The expected outcome from the Court process remains likely to be the transfer of SerVision Limited to a third party. As previously announced should the Company's main operating subsidiary or subsidiaries be divested from the Company then the Company will become an "AIM Rule 15 Cash Shell" under Rule 15 of the AIM Rules for Companies.
As an AIM Rule 15 Cash Shell, the Company would need to raise sufficient funds to continue operating and to complete an acquisition or acquisitions which constitute a reverse takeover under AIM Rule 14 within 6 months of becoming an AIM Rule 15 Cash Shell. In the event that the Company does not complete a reverse takeover under AIM Rule 14 within six months of becoming an AIM Rule 15 Cash Shell, the London Stock Exchange would suspend trading in the Company's shares pursuant to AIM Rule 40.

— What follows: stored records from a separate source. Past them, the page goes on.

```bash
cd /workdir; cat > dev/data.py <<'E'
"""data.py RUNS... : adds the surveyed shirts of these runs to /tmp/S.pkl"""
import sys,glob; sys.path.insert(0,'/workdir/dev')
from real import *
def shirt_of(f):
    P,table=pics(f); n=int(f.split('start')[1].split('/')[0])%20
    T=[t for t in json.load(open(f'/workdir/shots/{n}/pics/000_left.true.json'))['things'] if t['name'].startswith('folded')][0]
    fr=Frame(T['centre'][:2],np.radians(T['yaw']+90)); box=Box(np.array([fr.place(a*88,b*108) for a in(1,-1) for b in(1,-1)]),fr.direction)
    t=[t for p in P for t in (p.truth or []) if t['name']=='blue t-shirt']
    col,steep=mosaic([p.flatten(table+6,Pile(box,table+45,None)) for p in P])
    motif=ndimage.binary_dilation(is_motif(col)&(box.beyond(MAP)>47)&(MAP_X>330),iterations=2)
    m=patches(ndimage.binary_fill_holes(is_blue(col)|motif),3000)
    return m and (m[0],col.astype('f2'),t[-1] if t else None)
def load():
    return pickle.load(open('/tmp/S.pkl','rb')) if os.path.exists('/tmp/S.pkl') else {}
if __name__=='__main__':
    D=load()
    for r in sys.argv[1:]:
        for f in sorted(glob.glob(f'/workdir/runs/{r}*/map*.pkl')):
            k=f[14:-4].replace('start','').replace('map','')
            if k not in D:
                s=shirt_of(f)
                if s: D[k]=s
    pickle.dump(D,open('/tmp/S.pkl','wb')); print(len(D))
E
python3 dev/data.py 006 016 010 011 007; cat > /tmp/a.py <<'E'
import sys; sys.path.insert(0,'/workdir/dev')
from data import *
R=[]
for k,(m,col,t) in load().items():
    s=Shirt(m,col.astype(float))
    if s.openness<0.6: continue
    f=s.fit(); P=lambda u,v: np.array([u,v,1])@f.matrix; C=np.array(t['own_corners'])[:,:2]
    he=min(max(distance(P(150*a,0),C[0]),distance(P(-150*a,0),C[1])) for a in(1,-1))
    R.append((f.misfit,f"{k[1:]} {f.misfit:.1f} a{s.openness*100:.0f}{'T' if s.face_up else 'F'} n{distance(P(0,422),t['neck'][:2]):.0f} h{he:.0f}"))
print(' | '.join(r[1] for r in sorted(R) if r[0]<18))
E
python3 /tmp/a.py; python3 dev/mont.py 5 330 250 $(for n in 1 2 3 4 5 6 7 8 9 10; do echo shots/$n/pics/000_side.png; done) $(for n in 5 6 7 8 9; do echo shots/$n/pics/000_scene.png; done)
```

The Directors of the Company continue to be of the view that not much value, if any, will be returned to the Company from its debts and shareholding in SerVision Limited and are in continued discussions with the Company's advisers and third parties in respect of a potential creditors voluntary arrangement and associated fundraising to clear the Company's debts and provide it with sufficient capital to be an AIM Rule 15 Cash Shell.
The Company currently retains its 100% ownership of SerVision UK Limited, the Company's UK operating subsidiary, and the Company is currently considering its options with regards to SerVision UK Limited.
The Company's ordinary shares remain suspended from trading on AIM.
Further updates will be provided by the Company at the appropriate time.